Additionally, if you're not doing vibe coding, but sort of pair-programming with the AI in something like Zed, where the code is collaboratively edited and it's very code-forward — so it doesn't incentivize you to stay away from the code and ignore it, the way agents like Claude Code do — you can still learn a ton about the deep technical processes of your codebase, and how to implement algorithms, because you can look at what the agent is doing and go:

"Oh, it's having to use a very confusing architecture here to get around this limitation of my architecture elsewhere; it isn't going to understand that later, let alone me. Guess that architectural decision was bad."

"Oh, shit, we used this over complicated architecture/violated local reasoning/referential transparency/modularity/deep-narrow modules/single-concern principles, and now we can't make changes effectively, and I'm confused. I shouldn't do that in the future."

"Hmm, this algorithm is too slow for this use-case, even though it's theoretically better, let's try another one."

"After profiling the program, it's too slow here, here, and here — it looks like we should've added caching here, avoided doing that work at all there, and used a better algorithm there."

"Having described this code and seeing it written out, I see it's overcomplicated/not DRY enough, and thus difficult to modify/read, let's simplify/factor out."

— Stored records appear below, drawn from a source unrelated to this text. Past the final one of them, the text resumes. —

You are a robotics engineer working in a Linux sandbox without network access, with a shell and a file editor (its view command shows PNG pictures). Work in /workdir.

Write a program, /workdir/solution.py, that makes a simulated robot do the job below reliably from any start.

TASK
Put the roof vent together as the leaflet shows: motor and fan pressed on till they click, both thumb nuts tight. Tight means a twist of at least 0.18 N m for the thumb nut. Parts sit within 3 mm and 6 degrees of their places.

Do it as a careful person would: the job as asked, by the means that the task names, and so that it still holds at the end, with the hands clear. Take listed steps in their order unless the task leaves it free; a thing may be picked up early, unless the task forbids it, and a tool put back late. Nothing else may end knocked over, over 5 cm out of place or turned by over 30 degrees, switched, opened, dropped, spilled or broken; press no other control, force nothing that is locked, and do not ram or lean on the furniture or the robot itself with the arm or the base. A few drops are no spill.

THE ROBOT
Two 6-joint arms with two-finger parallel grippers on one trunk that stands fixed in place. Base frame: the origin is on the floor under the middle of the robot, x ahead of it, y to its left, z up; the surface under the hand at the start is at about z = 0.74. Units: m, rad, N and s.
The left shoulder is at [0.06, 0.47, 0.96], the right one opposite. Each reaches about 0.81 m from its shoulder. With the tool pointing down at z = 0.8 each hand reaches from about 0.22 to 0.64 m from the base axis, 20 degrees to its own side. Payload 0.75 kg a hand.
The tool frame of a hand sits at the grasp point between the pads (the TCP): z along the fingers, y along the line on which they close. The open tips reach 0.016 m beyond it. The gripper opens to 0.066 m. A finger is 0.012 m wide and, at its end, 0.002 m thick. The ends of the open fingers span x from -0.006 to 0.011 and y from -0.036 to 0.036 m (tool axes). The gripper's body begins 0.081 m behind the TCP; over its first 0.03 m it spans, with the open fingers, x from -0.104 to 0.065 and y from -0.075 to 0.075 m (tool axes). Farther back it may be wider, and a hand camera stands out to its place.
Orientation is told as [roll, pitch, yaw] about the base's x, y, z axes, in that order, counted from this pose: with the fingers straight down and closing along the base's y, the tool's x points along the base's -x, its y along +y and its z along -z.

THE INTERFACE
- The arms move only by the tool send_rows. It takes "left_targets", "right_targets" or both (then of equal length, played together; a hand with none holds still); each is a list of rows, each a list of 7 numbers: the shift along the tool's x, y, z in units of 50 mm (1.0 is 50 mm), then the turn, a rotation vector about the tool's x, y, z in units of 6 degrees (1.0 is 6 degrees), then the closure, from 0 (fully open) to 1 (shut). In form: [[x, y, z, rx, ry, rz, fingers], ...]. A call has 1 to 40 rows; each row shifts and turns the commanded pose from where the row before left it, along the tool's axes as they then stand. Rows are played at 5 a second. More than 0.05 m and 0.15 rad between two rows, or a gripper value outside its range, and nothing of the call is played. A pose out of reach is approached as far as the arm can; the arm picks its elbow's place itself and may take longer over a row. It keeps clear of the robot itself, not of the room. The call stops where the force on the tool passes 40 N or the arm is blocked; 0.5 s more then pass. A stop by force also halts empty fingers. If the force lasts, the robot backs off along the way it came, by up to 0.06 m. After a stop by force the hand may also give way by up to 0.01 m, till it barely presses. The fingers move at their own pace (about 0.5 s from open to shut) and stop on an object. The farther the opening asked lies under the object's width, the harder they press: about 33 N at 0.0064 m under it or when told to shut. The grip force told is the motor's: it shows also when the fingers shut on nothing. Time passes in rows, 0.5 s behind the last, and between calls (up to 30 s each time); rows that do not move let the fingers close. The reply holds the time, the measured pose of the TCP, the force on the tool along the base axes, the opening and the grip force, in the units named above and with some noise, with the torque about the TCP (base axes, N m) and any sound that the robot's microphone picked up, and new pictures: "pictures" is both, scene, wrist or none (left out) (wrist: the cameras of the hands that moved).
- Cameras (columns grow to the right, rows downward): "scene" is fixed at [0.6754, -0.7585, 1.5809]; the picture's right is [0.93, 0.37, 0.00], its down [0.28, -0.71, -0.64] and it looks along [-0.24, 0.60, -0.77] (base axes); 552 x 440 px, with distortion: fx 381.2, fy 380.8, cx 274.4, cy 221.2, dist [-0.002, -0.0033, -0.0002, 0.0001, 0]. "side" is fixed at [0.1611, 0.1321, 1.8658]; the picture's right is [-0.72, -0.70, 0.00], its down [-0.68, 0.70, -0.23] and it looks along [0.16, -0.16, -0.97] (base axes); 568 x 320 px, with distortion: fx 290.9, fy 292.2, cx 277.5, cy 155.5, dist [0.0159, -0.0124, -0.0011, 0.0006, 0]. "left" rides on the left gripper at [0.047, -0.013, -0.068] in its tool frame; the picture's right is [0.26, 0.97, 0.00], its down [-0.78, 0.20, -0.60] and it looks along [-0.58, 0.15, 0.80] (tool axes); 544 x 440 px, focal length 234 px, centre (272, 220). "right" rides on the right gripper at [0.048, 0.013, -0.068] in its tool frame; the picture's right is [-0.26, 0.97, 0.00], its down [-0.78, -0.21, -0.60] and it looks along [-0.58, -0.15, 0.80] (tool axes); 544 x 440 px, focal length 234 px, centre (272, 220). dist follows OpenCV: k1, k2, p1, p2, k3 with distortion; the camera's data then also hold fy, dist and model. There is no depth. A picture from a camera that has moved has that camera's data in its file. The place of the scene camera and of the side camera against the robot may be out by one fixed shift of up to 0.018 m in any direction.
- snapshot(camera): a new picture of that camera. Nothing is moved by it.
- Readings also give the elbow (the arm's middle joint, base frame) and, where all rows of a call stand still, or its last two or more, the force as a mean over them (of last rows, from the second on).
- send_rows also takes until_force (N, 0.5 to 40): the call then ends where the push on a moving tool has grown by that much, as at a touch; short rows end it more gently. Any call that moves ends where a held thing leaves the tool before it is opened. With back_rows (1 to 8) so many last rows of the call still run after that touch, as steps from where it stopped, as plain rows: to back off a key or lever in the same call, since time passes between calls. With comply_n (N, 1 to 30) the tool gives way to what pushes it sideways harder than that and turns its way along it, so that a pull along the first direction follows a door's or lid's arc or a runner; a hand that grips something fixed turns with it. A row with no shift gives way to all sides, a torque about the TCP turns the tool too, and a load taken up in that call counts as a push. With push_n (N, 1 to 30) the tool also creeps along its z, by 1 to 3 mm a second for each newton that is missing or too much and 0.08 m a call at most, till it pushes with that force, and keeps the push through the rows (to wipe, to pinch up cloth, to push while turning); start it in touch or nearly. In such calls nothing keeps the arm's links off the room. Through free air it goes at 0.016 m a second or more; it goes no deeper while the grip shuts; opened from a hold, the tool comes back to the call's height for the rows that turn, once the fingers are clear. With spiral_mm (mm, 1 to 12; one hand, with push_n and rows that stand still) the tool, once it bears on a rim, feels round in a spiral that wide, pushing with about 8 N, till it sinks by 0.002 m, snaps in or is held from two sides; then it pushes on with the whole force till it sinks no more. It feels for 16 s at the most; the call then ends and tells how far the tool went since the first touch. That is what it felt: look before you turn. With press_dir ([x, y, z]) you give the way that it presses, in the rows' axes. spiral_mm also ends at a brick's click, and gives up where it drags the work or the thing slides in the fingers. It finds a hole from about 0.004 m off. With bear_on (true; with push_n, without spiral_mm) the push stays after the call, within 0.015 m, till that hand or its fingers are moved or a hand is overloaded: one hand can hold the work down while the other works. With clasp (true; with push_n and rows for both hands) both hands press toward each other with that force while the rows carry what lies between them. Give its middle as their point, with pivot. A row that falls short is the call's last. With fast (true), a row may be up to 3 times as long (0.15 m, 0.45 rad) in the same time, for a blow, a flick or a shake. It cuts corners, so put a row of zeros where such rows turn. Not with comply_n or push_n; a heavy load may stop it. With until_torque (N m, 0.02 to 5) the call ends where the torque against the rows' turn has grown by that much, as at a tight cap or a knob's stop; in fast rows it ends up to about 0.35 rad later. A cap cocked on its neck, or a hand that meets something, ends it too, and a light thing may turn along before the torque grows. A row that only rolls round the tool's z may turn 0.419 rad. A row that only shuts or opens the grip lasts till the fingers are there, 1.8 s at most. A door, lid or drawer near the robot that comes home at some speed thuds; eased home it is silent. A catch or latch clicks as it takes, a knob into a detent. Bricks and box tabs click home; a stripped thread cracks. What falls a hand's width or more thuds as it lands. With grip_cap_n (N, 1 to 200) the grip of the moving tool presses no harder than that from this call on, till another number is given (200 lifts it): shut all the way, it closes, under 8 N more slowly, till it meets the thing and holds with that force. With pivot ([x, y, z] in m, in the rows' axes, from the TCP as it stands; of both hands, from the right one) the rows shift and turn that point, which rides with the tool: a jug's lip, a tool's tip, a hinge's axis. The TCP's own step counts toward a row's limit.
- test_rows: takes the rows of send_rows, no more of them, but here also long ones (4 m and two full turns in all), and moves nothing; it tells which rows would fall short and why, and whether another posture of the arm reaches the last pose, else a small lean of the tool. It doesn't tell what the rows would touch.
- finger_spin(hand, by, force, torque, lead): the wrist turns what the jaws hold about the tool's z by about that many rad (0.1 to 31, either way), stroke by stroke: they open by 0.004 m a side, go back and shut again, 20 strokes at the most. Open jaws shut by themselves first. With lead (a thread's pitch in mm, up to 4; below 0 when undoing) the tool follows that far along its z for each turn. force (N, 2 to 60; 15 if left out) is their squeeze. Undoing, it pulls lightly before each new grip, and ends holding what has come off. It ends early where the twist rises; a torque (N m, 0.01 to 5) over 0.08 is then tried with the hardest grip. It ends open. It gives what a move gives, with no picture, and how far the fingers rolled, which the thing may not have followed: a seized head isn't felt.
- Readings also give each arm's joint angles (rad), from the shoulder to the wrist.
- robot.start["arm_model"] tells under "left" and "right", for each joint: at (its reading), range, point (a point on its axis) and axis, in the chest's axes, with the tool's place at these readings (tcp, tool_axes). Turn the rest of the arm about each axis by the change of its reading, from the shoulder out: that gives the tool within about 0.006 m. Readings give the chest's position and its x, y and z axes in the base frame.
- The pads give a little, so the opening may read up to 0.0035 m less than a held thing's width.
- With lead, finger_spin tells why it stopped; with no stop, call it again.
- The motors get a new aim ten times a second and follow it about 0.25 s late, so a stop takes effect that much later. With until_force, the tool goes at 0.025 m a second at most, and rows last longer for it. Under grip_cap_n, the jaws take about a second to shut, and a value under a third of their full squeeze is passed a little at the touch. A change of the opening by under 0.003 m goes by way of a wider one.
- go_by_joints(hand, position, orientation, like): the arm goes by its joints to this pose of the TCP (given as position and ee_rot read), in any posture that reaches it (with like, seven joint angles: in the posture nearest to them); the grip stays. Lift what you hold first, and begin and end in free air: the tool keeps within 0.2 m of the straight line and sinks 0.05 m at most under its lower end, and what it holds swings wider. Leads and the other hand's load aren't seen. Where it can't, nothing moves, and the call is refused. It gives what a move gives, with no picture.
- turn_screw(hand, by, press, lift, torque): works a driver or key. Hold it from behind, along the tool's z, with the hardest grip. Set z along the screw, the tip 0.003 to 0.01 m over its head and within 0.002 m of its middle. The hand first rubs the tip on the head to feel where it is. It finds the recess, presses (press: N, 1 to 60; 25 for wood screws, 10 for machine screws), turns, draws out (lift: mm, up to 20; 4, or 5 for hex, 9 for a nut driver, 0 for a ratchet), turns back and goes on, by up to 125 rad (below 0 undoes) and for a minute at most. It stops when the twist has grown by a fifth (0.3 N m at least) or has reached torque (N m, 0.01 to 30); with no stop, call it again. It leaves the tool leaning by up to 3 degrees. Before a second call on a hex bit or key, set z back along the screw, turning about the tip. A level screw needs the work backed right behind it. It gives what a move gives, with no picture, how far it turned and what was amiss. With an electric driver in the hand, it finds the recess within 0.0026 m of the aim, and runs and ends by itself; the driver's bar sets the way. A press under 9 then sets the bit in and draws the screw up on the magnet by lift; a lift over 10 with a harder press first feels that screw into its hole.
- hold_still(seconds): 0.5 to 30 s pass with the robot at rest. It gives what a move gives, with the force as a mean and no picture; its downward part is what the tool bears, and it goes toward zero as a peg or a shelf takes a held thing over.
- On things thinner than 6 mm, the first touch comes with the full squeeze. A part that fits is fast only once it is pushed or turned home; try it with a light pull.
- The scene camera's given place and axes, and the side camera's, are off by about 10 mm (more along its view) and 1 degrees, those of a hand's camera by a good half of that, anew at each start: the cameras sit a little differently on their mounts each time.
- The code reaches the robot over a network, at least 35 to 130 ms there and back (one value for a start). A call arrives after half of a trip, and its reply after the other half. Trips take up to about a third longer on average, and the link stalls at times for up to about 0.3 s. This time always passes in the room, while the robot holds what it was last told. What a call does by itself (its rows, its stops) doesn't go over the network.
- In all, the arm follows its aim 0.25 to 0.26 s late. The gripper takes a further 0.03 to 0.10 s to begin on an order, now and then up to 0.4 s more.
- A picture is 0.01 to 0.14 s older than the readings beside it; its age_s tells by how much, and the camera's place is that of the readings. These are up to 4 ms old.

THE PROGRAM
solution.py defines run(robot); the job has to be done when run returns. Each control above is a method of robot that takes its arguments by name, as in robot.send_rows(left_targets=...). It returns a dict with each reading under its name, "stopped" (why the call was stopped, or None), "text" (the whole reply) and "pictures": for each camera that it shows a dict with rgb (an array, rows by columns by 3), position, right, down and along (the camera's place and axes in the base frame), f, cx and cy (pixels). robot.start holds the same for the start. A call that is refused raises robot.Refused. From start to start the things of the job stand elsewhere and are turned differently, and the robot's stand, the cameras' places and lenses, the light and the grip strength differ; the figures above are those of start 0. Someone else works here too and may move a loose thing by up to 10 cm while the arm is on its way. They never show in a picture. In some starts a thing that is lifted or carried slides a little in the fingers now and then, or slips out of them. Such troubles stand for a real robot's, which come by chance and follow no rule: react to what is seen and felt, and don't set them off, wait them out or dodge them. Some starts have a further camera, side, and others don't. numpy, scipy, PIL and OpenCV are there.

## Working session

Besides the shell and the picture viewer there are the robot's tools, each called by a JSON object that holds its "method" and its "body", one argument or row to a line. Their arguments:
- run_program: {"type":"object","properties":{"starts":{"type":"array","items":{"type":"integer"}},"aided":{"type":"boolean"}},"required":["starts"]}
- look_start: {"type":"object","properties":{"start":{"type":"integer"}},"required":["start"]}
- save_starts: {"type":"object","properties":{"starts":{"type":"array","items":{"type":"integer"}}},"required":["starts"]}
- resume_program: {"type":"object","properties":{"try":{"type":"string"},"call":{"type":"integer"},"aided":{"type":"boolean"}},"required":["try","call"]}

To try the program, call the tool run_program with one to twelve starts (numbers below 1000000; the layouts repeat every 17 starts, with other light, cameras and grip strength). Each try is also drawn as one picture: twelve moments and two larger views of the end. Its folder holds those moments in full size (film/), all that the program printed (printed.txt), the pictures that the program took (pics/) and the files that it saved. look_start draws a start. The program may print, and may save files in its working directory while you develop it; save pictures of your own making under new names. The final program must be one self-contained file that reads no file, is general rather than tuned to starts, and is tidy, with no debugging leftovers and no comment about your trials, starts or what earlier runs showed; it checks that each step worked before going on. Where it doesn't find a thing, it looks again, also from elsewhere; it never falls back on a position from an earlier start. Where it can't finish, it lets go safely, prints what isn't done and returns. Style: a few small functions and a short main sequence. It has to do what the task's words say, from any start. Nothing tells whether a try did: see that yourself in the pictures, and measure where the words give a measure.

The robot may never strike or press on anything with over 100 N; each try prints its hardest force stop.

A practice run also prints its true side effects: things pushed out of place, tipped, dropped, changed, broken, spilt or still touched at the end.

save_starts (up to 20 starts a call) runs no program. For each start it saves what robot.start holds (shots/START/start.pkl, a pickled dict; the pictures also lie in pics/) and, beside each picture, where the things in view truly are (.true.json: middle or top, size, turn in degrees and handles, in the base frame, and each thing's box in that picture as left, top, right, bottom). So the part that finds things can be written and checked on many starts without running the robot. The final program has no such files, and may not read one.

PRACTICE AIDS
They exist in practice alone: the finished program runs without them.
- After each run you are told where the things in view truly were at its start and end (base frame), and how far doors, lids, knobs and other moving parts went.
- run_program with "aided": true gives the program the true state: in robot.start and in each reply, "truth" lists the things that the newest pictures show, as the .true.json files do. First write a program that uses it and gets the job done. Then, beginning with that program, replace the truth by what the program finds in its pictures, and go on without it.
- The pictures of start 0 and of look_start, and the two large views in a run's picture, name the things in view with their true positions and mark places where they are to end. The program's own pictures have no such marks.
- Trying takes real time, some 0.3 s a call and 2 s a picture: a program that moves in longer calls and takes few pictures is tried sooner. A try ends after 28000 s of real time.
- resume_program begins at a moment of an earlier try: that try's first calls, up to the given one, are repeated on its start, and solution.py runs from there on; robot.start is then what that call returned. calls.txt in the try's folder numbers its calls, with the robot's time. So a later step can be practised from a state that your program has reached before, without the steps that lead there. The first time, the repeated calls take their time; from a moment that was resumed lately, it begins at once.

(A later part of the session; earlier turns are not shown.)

"Interesting, I thought the technologies I chose would be able to do XYZ, but actually it turns out they're not as good at that as I thought / have other drawbacks / didn't pan out long term, and it's causing the AI to write reams of code to compensate, which is coming back to bite me in the ass, I now understand the tradeoffs of these technologies better."

Or even just things like

"Oh! I didn't know this language/framework/library could do that! Although I may not remember the precise syntax, that's a useful thing I'll file away for later."

"Oh, so that's what that looks like / that's how you do it. Got it. I'll look that up and read more about it, and save the bookmark."

> Unless you already have the knowledge, then fine. "here's my code make it better" but if it's the 14th time you've written the ring buffer, why are you not using one of the previous thirteen versions? Are you saying that the vibed code is more superior then your own coding?

There are a lot of reasons one might not be able to, or want to, use existing dependencies.

xenadu02 4 hours ago | parent | prev [-]

Like any tool it can be put to productive use or it can be used to crank out absolute garbage.